RAND Corporation, Santa Monica, California, USA.
Primary Care Unit, Department of Public Health and Primary Care, University of Cambridge, Cambridge, United Kingdom.
LGBT Health. 2022 Jan;9(1):54-62. doi: 10.1089/lgbt.2021.0011. Epub 2021 Dec 8.

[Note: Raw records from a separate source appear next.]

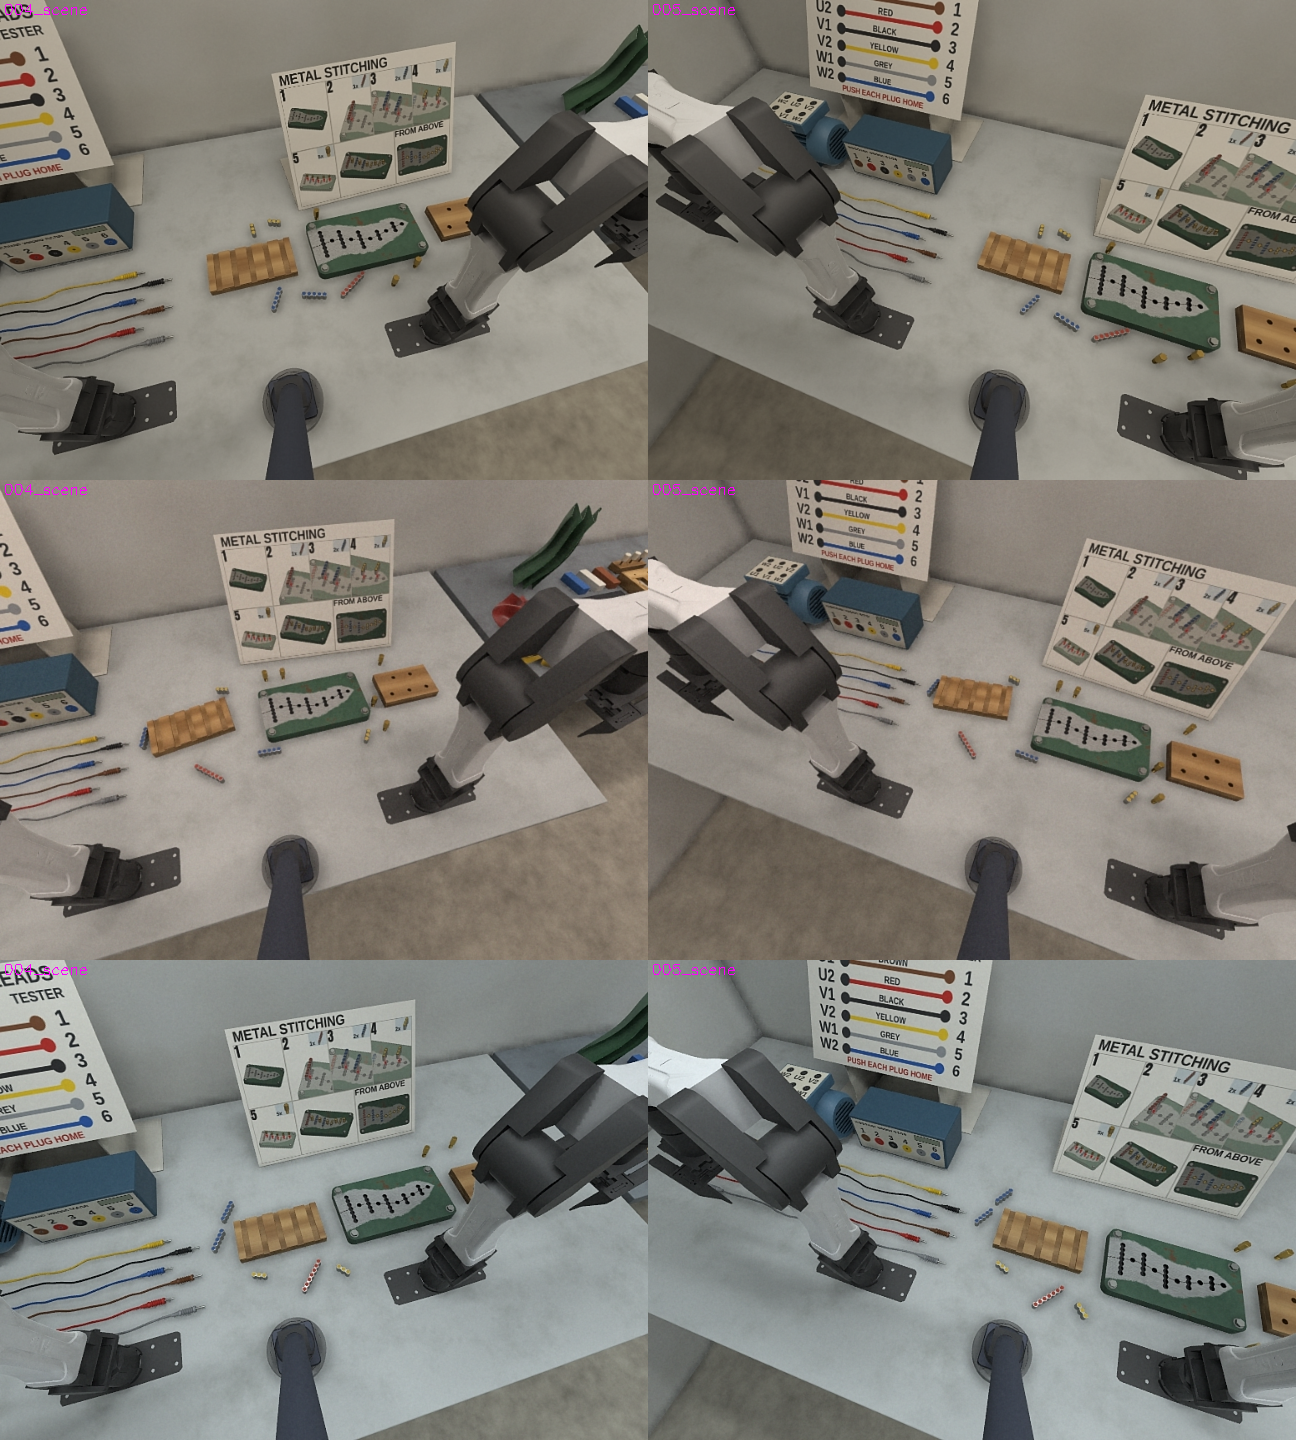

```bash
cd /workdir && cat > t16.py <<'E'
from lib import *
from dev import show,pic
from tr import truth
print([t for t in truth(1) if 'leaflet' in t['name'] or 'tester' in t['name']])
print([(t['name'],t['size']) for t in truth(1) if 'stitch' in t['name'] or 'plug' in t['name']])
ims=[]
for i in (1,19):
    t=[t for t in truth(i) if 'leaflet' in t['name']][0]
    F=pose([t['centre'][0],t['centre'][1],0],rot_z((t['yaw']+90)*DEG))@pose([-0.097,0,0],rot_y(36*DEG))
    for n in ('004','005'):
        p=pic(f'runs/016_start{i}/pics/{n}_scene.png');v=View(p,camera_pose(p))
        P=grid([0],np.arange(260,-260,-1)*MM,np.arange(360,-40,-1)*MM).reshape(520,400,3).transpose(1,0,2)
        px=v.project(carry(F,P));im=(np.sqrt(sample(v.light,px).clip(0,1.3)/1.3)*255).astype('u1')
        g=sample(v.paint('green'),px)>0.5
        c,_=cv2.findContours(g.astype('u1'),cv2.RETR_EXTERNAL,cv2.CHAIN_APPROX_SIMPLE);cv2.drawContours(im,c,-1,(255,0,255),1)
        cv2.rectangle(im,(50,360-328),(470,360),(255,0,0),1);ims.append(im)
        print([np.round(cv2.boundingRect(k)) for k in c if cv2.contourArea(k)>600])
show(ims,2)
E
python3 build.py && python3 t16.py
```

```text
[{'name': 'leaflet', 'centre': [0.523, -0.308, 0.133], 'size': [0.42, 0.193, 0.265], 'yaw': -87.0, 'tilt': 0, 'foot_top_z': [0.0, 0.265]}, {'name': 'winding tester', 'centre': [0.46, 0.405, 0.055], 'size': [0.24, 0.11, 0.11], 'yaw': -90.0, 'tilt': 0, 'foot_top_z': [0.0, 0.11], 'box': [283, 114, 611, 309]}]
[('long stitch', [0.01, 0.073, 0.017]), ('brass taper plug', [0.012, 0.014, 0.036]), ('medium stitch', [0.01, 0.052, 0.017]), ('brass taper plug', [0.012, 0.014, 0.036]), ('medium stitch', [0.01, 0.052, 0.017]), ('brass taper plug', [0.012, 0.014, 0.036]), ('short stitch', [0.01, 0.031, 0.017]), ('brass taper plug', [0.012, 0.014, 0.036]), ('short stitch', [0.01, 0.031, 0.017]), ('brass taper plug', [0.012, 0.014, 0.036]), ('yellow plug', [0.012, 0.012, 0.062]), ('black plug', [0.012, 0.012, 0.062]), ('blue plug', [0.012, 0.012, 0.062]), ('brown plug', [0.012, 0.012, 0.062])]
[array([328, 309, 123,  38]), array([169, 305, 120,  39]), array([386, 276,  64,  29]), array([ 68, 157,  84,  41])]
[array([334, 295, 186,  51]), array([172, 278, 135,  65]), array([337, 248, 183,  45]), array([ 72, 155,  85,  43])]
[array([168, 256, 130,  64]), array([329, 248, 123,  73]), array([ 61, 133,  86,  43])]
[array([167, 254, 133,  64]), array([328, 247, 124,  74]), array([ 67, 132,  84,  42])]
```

Sexual minority adults report worse mental health than heterosexual peers, although few empirical studies are large enough to measure variation in these disparities by sexual orientation, age, ethnicity, and socioeconomic status (SES). We investigate chronic mental health problems among sexual minority adults. Sex-disaggregated logistic regressions examined associations between self-reported chronic mental health problems and sexual orientation, age, ethnicity, and SES in a 2015-2017 dataset from the nationally representative English General Practice Patient Survey data ( = 1,341,339). Bisexual adults, especially young bisexual females, reported the highest rates of chronic mental health problems. Sexual minority females 18-24 years of age had five times the odds of reporting chronic mental health problems of their heterosexual peers, with 32% of sexual minority females 18-24 years of age reporting the outcome. Sexual minority identity was also strongly associated with chronic mental health problems for adults who were White and lived in more affluent areas. The very high odds of chronic mental health problems among bisexual adults, especially younger bisexual females, may reflect simultaneous isolation from sexual minority and heterosexual communities. Elevated odds at younger ages may reflect disproportionate social media use and bullying. It is plausible that those who are subject to minority stress associated with SES and ethnicity may develop resilience strategies that they then apply to sexual minority stress. The results suggest that sexual minority identity is a source of minority stress, even for those who are affluent. Clinicians should be alert to the need to support the specific mental health concerns of their sexual minority patients.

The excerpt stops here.